Our affinity for one another’s stories and approaches to life blossomed as we reconnected. But before long, the recent, hard-won stability of our lives was shaken, first by the death of Jane’s twenty-two-year-old son Greg by suicide and then by Chris’ implacable diagnosis of terminal brain cancer. All at once, each of us became trapped in a state of mourning—inertia, sadness, and loss made it impossible to discern a path forward. What if, Chris suggested, we try writing to one another? About what we are going through, about anything, really. Just write.
Even before we began this correspondence, we’d talked together about the phenomenon of people distancing themselves, consciously or not, from each of us in the wake of our personal tragedies. It’s a profoundly human response, and Western culture is rife with none-too-reassuring examples of friends, families, and communities turning away from those hapless individuals whose lives have been upended by a chance meeting with fate.
When God decides to inflict the most horrific trials on his faithful servant, everyone around Job scatters. The innocent victims of the Greek gods, subject to the brutal whims of those who feel only desires and are heedless of consequences, are similarly abandoned by family and friends racing to get themselves out of the line of divine fire.
Sometimes, that distancing comes from a sense of inadequacy in the face of stark tragedy: How can I possibly help or make this better? I can’t imagine what this person is going through (nor can I bear to). I’ll just avoid the topic and the person.

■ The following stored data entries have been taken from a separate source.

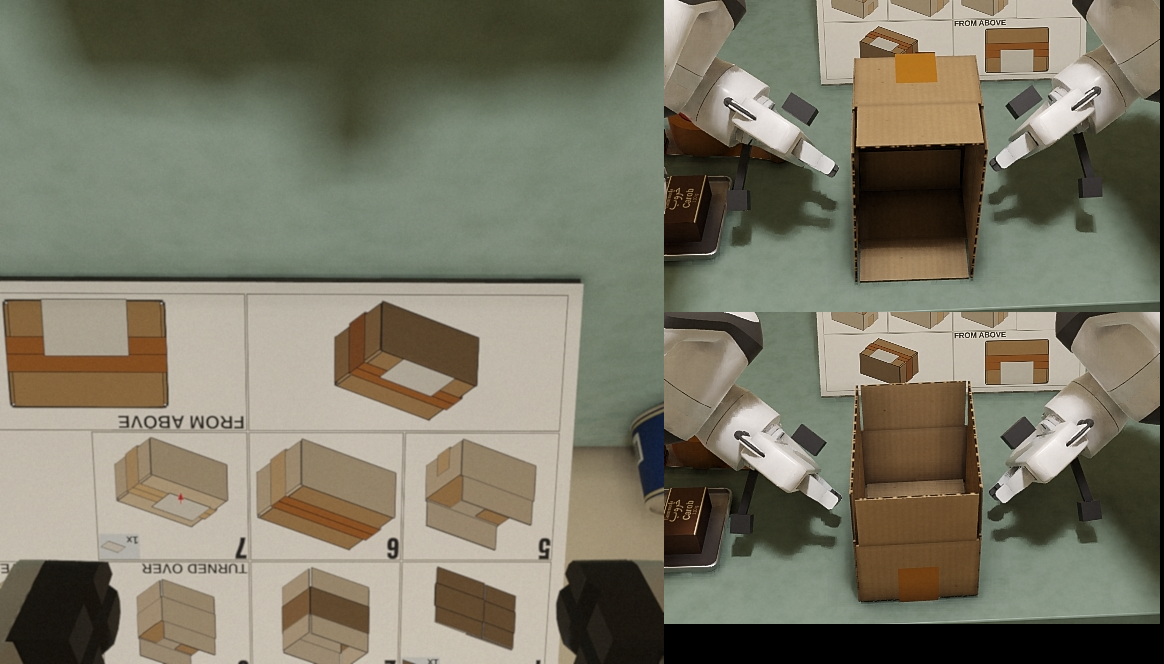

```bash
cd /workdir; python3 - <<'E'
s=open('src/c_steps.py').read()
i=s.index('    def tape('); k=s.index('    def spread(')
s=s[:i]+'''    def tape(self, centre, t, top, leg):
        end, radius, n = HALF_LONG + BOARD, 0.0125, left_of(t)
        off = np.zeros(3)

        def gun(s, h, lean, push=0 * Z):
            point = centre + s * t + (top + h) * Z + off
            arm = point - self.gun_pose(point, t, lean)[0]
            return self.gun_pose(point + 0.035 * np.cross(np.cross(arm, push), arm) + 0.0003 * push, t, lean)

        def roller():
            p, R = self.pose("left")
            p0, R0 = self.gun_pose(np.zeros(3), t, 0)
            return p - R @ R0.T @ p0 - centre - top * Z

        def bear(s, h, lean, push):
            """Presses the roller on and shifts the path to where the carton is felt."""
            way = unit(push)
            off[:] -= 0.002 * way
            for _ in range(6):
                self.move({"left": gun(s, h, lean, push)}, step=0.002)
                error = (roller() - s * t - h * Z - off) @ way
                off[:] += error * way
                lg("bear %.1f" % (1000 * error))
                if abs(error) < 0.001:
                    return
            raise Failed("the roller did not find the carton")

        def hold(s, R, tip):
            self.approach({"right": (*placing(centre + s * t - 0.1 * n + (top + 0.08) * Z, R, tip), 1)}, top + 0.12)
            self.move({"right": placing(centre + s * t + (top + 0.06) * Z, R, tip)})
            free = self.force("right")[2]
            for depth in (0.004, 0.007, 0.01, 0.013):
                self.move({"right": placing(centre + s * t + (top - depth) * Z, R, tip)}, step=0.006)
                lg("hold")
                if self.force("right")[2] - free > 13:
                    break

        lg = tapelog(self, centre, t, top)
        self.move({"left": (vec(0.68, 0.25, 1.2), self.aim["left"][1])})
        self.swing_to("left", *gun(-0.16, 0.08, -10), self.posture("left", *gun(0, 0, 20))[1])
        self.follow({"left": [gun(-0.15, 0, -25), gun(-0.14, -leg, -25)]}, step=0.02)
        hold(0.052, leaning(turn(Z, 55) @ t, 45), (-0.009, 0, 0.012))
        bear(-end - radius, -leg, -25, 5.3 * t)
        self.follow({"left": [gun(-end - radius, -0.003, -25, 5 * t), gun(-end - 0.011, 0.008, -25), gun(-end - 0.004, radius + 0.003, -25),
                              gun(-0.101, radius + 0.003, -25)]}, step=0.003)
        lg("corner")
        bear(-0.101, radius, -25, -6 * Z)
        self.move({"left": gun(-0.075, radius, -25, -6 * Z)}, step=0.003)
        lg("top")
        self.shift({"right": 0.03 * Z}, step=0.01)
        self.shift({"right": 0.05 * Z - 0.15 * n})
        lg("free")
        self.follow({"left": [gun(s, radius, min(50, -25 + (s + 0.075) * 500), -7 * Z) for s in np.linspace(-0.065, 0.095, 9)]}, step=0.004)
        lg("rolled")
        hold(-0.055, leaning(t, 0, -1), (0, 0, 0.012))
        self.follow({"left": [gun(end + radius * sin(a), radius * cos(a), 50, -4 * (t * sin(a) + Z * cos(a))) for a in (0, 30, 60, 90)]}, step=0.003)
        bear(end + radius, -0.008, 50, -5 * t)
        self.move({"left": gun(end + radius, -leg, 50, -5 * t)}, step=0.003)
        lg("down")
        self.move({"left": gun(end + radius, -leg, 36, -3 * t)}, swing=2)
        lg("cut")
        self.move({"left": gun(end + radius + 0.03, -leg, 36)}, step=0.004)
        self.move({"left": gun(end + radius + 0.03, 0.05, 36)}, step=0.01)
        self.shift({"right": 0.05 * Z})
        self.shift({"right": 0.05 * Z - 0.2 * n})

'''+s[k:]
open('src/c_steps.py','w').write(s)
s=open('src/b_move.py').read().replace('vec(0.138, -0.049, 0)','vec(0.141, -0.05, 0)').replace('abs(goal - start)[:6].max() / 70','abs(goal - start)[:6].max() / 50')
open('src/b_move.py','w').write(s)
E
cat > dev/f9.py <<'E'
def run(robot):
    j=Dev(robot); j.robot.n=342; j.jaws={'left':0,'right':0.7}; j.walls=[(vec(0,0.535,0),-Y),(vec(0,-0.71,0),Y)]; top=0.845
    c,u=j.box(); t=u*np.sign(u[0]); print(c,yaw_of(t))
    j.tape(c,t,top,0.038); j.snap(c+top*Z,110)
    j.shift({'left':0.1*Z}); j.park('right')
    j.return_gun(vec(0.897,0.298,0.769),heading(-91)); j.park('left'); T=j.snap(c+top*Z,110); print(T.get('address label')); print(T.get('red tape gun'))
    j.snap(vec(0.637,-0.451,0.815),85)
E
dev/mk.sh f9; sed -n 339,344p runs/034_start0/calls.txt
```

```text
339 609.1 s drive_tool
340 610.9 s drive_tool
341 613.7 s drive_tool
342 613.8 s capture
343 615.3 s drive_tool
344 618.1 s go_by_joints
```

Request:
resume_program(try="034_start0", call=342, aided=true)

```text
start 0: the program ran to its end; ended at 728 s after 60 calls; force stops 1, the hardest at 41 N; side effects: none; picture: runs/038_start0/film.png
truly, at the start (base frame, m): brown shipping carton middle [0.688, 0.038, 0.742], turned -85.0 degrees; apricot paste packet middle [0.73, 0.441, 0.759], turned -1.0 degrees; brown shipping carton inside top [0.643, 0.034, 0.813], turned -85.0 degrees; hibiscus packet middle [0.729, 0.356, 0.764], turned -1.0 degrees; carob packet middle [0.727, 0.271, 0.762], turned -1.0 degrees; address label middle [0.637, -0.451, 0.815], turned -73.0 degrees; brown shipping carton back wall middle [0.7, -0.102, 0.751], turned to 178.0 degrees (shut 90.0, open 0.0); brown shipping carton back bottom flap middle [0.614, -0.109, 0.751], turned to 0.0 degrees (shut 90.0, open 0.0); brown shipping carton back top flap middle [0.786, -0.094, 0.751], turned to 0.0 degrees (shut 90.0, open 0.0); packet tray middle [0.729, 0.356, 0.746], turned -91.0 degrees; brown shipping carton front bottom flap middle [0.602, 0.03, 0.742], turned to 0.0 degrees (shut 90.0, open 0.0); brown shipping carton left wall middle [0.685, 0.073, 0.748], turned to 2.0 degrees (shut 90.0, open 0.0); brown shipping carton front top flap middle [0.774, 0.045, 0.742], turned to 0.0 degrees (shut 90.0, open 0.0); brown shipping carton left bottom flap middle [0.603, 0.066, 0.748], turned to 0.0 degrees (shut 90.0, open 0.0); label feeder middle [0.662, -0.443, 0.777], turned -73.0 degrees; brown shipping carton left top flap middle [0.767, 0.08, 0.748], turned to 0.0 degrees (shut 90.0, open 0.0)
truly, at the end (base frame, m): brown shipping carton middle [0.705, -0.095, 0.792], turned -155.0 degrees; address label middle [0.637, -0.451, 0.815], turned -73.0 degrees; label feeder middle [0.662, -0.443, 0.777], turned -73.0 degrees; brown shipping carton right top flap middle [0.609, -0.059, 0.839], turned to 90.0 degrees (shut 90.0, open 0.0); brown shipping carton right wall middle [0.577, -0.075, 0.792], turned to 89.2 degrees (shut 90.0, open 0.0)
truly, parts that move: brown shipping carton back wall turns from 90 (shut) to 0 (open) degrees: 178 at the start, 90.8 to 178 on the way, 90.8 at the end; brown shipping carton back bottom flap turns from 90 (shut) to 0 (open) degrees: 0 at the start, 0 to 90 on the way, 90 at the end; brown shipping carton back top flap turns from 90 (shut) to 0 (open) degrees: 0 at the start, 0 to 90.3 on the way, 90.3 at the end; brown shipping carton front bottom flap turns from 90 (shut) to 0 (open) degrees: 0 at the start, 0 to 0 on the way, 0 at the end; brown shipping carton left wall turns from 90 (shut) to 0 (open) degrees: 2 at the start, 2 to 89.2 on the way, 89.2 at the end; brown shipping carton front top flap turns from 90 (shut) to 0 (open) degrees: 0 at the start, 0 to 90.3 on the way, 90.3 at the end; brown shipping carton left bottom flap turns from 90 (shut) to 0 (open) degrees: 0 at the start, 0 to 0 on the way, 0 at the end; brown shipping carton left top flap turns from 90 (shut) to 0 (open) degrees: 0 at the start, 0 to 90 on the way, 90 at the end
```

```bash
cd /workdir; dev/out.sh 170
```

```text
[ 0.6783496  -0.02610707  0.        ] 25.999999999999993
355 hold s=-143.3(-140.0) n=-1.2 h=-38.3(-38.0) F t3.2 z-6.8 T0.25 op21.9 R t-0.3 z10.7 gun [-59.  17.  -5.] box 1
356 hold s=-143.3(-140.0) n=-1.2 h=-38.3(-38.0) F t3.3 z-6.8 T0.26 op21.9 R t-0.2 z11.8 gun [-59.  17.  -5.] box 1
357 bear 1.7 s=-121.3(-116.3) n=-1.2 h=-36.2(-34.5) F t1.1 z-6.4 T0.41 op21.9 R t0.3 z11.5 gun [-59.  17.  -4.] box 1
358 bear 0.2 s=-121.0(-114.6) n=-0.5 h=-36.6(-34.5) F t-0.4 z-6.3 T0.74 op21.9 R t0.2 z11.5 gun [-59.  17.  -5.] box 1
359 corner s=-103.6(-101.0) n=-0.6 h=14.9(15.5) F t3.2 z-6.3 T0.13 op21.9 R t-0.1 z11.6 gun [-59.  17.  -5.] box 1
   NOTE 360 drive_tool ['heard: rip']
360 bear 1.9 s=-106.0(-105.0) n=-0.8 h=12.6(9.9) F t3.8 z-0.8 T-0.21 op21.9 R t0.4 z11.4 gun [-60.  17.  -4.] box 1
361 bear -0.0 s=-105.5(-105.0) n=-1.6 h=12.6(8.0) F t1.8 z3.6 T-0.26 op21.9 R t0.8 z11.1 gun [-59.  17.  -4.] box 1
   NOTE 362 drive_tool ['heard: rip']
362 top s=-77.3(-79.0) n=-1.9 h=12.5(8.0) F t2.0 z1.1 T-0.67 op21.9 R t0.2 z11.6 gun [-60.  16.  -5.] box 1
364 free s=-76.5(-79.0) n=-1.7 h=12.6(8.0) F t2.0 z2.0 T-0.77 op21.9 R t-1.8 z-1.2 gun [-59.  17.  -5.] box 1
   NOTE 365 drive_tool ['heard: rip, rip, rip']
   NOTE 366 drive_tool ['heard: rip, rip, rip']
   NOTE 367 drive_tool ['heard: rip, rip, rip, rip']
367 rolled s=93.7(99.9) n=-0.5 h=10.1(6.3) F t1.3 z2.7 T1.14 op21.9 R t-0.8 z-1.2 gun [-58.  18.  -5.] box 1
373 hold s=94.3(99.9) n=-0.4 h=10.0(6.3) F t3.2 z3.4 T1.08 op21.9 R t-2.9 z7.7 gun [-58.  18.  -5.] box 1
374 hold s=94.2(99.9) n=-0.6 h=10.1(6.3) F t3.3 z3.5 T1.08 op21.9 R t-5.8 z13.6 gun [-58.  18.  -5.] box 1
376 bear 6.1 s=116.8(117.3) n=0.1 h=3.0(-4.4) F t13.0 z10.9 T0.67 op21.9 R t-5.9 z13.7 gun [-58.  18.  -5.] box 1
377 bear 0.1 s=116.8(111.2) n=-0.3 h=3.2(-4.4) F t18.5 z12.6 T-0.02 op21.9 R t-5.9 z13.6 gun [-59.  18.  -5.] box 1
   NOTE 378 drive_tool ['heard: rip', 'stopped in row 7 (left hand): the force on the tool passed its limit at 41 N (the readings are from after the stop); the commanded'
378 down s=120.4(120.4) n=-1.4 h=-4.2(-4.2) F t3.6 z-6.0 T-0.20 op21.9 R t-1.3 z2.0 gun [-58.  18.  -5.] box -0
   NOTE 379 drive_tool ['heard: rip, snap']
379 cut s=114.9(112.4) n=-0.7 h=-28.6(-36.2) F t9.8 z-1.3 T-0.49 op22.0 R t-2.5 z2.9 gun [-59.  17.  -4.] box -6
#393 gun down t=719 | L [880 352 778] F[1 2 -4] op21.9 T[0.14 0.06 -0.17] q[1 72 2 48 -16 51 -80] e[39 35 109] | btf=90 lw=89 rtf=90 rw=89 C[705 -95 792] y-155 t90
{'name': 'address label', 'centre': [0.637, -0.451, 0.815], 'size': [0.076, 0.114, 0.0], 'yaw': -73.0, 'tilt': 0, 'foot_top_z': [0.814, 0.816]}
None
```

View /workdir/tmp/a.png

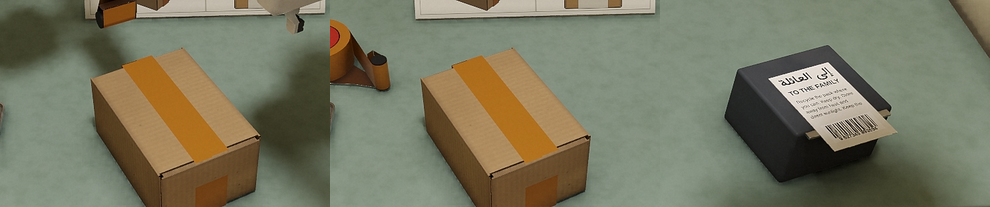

But for us, avoidance was not and is not an option. Jane had to confront the unbearable sight of her child in a drawer in a hospital morgue; Chris stood frozen and uncomprehending as her physician husband read her first MRI results and wept.
To survive what in the darkest moments seems unsurvivable, we’ve learned that we must have people in our lives ready to bear witness with us. Family, friends or neighbors who call, knit blankets, or sew quilts, send favorite books or meals. People who check in gently, listen without judgment. These have not always been the people that we expected, but they have been the friends we need, offering the extraordinary gifts of their generosity and steadfastness.
Important in a different way is having someone to turn to who is experiencing a similarly bleak and inescapable reality. That person gets it; they know the suffering we are confronting won’t “get better,” that we won’t wake up to find it was all a terrible nightmare, that there are no miracles. We have become, for each other, the witness who walks beside you.
We have loved these months of corresponding with each other for the simple yet life-affirming feeling of having someone to walk with in the deep woods. Writing has affected us both minutely and profoundly. The words we write can’t change what is, but they have made it more bearable. Most of our writing is straightforward, but we’ve also shared poems, fantasy, and flights of imagination. Having this sacred space in which to write about our grief in the context of lives that go on, grow, and bring joy and gratitude, along with the pain and moments of desolation, makes it easier for each of us to find hope and purpose.
If we have anything to offer the world, it’s the honest conversation of two friends as we try to find ways to live lives of meaning while also waking each day to the ongoing experience of terrible loss. Our writing meanders. Sometimes, we address the specific trauma that moved us to write, but just as often, we reflect on what we are reading, doing, and thinking, and the people and experiences that have helped to shape us into the women we are today.
We did not set out to create anything more than the conversation between us, but we’ve come to believe that our conversation could resonate with others. If this is so, then that is grace.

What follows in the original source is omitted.